Background: The clinical application of xenotransplantation often leads to T cell-mediated graft rejection. Immunosuppressive agents including polyclonal regulatory T cells (poly-Tregs) promote global immunosuppression, resulting in serious infection and malignancy in patients. Xenoantigen-expanded Tregs (xeno-Tregs) has become a promising immune therapy strategy that can protect xenografts with less side effects. In this study, we aimed to uncover a more efficient and stabler species of xeno-Tregs.

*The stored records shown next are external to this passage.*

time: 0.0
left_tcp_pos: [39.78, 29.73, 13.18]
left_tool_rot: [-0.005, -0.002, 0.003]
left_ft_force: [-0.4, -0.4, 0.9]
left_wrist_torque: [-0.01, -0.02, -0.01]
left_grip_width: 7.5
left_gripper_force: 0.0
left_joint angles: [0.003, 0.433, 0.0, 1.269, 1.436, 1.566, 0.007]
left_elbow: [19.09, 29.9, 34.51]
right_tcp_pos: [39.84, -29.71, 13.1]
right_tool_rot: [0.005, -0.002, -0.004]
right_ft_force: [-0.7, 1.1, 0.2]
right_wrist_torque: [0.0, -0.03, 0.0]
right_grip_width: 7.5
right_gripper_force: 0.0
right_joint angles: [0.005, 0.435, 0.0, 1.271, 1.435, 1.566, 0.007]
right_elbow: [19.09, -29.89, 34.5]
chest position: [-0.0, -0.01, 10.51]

Methods: We enriched the CD27+ xeno-Tregs by cell sorting and evaluated their suppressive functions and stability in vitro via mixed lymphocyte reaction (MLR), RT-PCR, an inflammatory induction assay and western blotting. A humanized xenotransplanted mouse model was used to evaluate the function of CD27+ xeno-Tregs in vivo.

Results: Our results showed that CD27+ xeno-Tregs expressed higher levels of Foxp3, CTLA-4, and Helios and lower IL-17 than their CD27- counterparts. In addition, CD27+ xeno-Tregs showed significantly enhanced potency in suppressing the proliferation of xenoantigen-specific responder T cells at ratios of 1:4 and 1:16. Under inflammatory conditions, CD27+ xeno-Tregs displayed lower levels of IL-17 and IFN-gamma and less converted to IL17+ cells. Mice received porcine grafts showed normal tissue phenotype and less leukocyte infiltration after the injection of CD27+ xeno-Tregs.

Conclusion: Taken together, these data indicated that CD27+ xeno-Tregs could suppress immune responses in a xenoantigen specific manner, effectively protecting xenografts from tissue damage.